Bilateral foreign relations between Nicaragua and the Republic of South Ossetia began on 5 September 2008, when Nicaragua extended diplomatic recognition to South Ossetia.

At a press conference in November 2008, Nicaraguan Foreign Minister Samuel Santos Lopez said, "Certainly, we think that the decision [to recognize independent Abkhazia and South Ossetia] was fair and appropriate. They [the republics] must be given time for inner formalities. We will coordinate the possibility and terms of direct diplomatic relations at a convenient moment. Obviously and logically, we will be acting via our friends, probably Russia, to establish closer contacts and diplomatic relations [with the republics]."

The recognition of South Ossetia by Nicaragua triggered immediate reactions from other countries involved in the dispute over the status of South Ossetia.

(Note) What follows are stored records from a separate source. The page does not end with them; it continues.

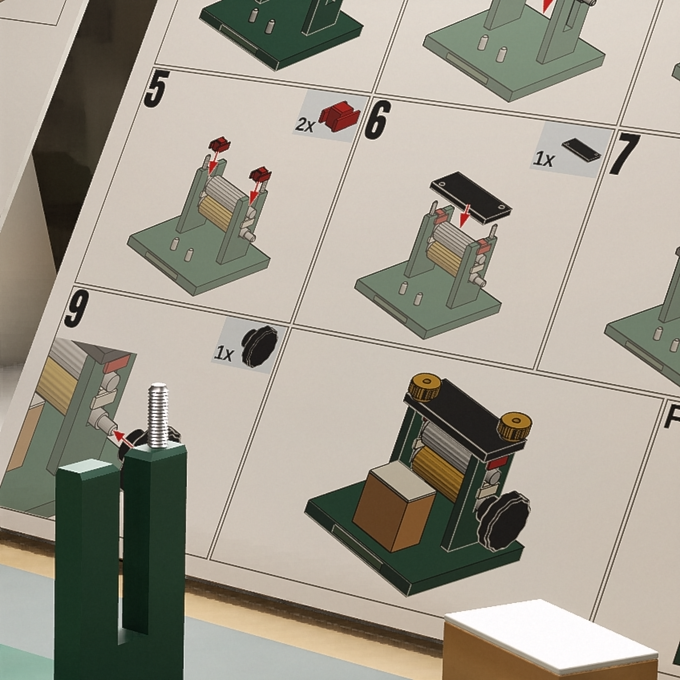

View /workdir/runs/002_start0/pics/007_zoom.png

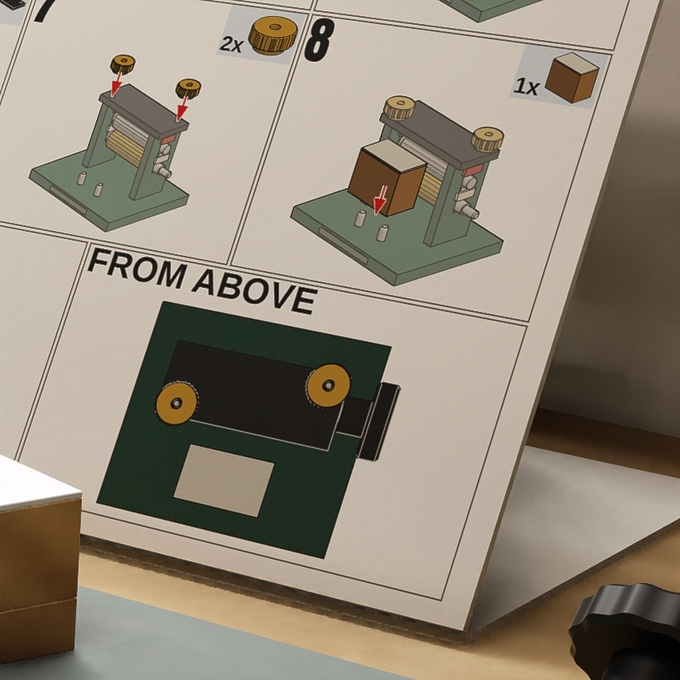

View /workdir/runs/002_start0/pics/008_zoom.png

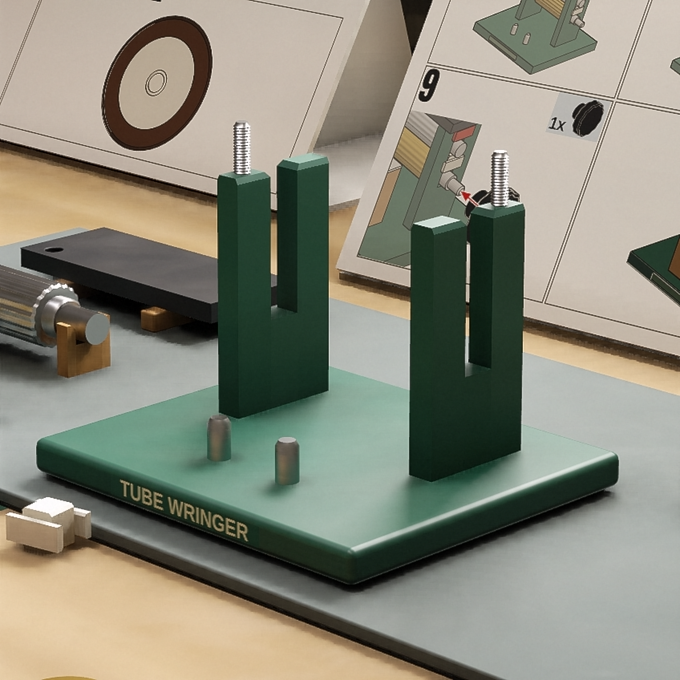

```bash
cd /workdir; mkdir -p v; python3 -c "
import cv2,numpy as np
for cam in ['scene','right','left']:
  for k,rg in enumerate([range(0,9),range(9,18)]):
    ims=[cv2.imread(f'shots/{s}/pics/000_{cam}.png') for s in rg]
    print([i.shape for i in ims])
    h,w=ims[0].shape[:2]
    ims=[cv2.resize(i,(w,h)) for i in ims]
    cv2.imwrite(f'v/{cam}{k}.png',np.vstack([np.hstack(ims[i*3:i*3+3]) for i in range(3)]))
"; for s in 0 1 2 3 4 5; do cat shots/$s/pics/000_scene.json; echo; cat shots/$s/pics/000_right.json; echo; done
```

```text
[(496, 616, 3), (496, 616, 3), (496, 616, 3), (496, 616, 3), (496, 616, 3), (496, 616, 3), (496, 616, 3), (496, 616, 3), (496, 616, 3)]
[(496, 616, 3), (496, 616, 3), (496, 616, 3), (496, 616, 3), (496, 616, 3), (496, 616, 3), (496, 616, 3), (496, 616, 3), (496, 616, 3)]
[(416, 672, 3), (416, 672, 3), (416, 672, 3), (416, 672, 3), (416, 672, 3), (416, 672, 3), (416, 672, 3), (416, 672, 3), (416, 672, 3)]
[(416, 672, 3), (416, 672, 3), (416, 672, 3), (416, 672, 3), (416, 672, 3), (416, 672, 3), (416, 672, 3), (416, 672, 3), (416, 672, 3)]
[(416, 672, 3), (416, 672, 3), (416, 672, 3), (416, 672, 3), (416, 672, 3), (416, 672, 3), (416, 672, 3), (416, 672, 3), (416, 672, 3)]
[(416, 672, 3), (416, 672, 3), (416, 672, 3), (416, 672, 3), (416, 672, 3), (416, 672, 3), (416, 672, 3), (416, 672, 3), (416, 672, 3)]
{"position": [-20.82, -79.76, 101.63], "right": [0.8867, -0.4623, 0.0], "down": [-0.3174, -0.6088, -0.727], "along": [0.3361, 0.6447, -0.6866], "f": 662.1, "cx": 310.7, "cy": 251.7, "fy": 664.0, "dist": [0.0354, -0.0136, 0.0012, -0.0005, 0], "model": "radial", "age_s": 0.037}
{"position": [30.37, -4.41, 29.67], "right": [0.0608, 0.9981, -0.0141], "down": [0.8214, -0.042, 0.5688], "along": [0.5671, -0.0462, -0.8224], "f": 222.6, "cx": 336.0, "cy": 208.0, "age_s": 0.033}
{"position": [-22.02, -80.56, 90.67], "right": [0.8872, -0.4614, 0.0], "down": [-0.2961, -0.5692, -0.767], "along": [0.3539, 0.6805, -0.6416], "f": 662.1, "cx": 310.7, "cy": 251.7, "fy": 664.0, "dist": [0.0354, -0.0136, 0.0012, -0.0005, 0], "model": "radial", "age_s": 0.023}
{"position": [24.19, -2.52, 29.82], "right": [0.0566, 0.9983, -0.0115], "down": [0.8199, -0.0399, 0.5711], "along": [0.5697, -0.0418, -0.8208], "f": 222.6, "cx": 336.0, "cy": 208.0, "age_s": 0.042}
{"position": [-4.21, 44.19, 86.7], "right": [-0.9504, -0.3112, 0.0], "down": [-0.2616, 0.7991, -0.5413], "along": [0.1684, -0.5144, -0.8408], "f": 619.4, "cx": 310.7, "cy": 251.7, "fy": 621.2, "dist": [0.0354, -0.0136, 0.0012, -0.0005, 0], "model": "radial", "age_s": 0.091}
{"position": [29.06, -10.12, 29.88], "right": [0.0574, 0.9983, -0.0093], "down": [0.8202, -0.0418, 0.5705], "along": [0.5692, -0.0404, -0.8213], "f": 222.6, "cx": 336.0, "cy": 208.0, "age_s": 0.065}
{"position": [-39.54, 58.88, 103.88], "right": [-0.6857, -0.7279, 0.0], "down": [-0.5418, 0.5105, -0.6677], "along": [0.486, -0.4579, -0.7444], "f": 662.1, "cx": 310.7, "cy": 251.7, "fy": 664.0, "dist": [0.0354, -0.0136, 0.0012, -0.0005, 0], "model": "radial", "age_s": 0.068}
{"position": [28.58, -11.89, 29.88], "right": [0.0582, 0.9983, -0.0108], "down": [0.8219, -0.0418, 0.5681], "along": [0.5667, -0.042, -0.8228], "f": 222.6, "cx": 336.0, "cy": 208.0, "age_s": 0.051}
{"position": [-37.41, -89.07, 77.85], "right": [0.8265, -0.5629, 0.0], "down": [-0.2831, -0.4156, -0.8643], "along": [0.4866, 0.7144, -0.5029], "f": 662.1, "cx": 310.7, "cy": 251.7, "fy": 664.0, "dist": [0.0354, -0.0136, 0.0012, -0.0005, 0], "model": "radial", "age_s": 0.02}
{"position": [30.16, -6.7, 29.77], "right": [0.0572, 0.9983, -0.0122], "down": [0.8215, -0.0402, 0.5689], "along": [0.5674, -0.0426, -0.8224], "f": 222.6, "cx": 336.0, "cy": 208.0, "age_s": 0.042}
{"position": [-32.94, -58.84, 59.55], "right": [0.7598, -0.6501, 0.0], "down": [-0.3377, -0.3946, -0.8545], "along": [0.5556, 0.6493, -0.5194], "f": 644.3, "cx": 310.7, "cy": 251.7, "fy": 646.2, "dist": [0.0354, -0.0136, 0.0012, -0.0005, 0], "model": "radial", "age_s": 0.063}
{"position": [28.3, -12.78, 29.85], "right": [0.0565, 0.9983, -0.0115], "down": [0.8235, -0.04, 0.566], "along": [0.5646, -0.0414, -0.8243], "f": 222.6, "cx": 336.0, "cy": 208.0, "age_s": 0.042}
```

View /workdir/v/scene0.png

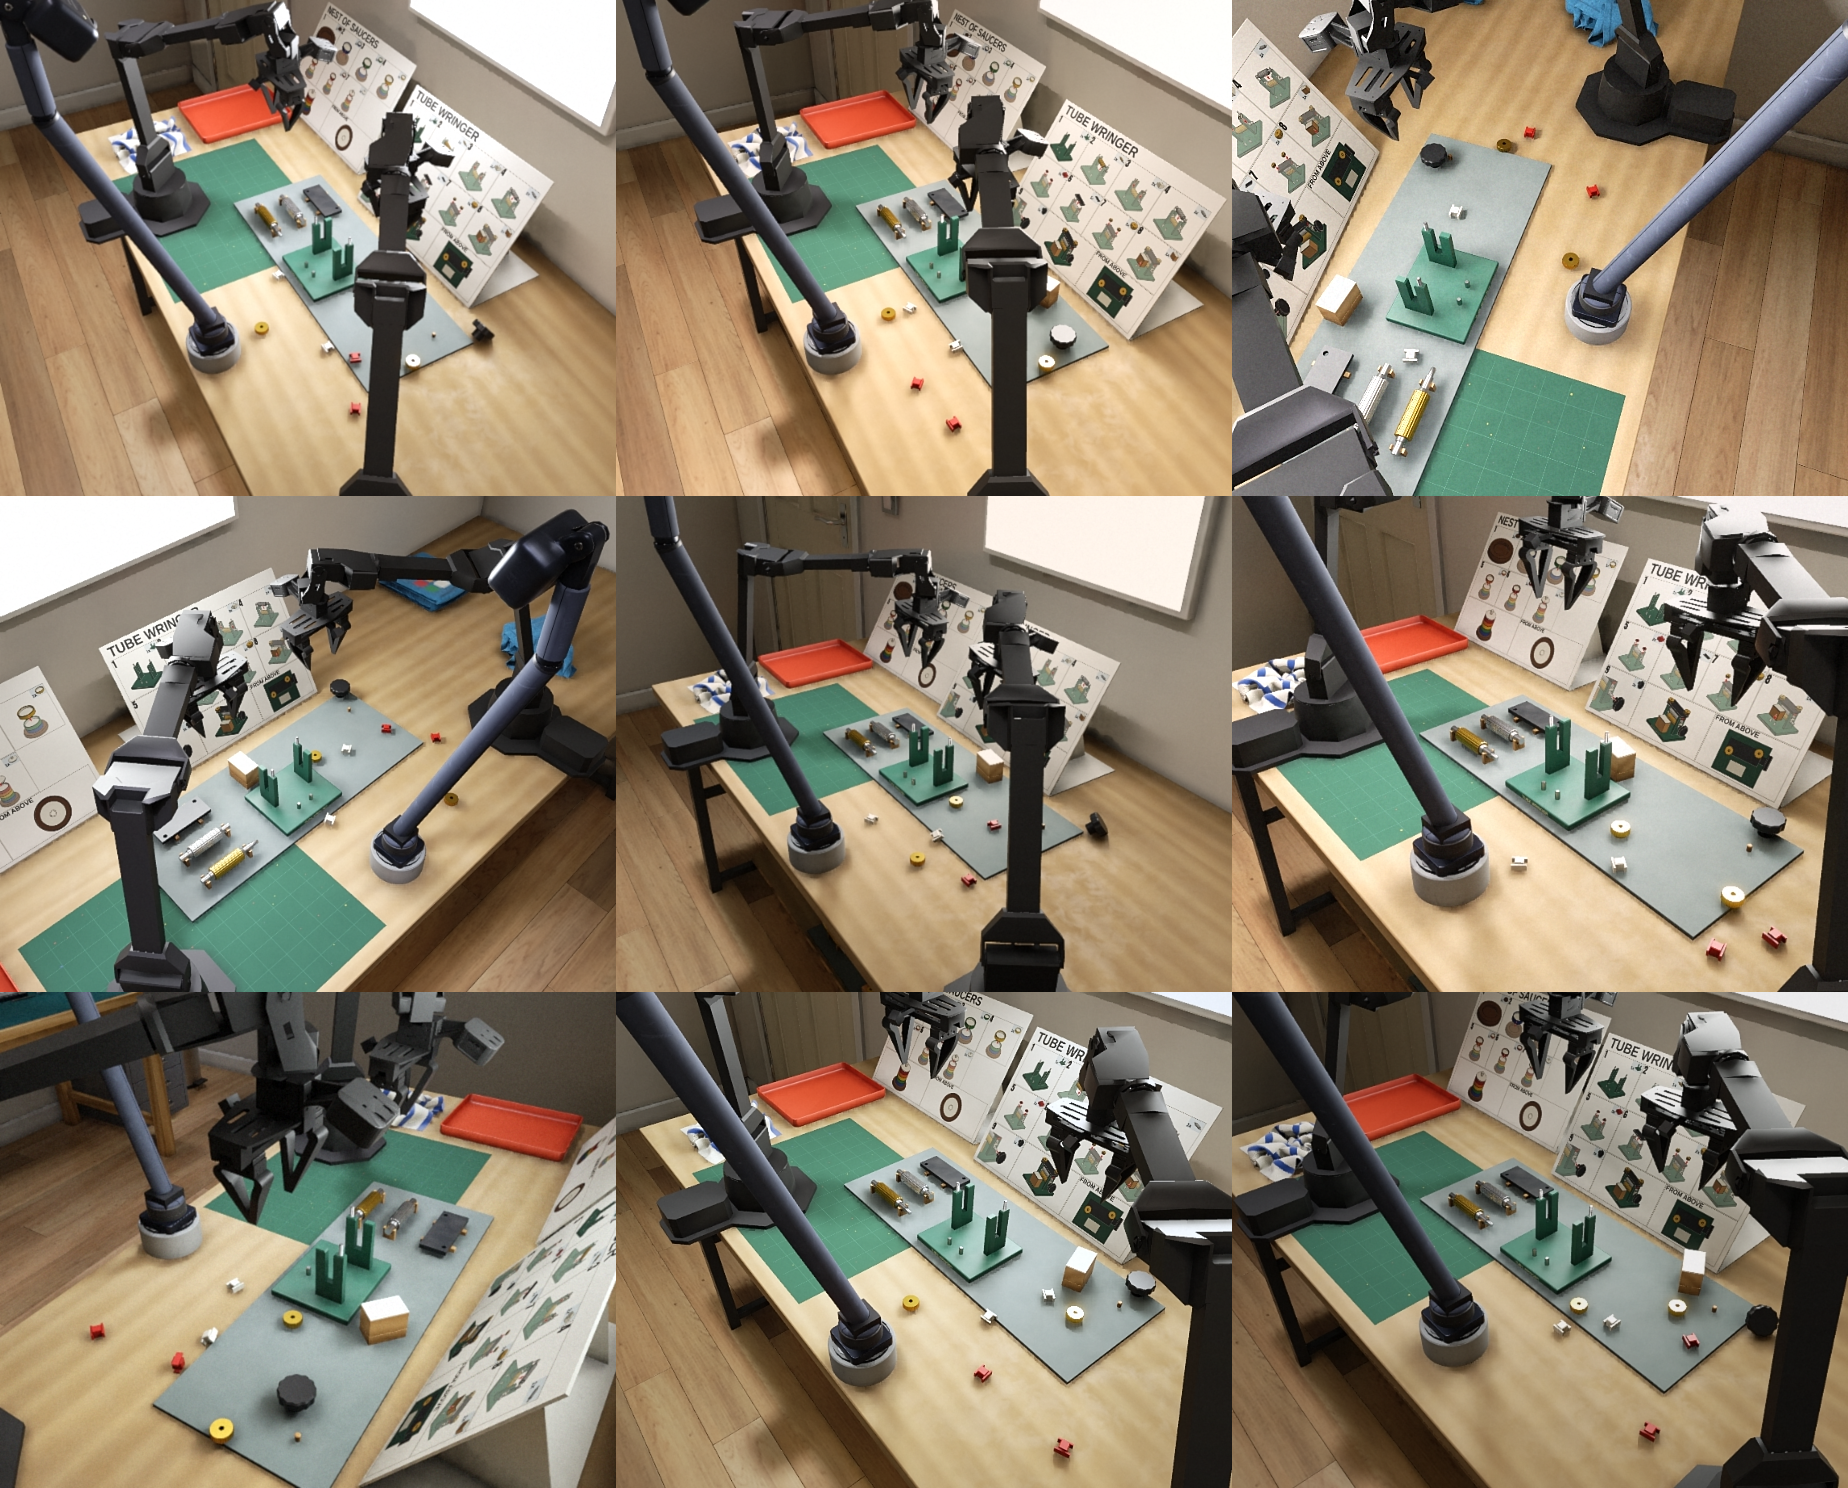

Georgia responded to Nicaragua's concurrent recognition of Abkhazia and South Ossetia by cutting diplomatic relations with the Central American state at the end of November 2008. Russia offered to strengthen ties with Nicaragua and to provide aid to Nicaragua to help rebuild areas damaged by hurricanes. The U.S. Secretary of Commerce canceled a planned trip to Nicaragua, with the U.S. Ambassador in Managua saying, "It isn't the appropriate moment for the visit."

After succeeding Eduard Kokoity as President of South Ossetia, Leonid Tibilov dismissed Nariman Kozaev as Ambassador on 25 July 2012.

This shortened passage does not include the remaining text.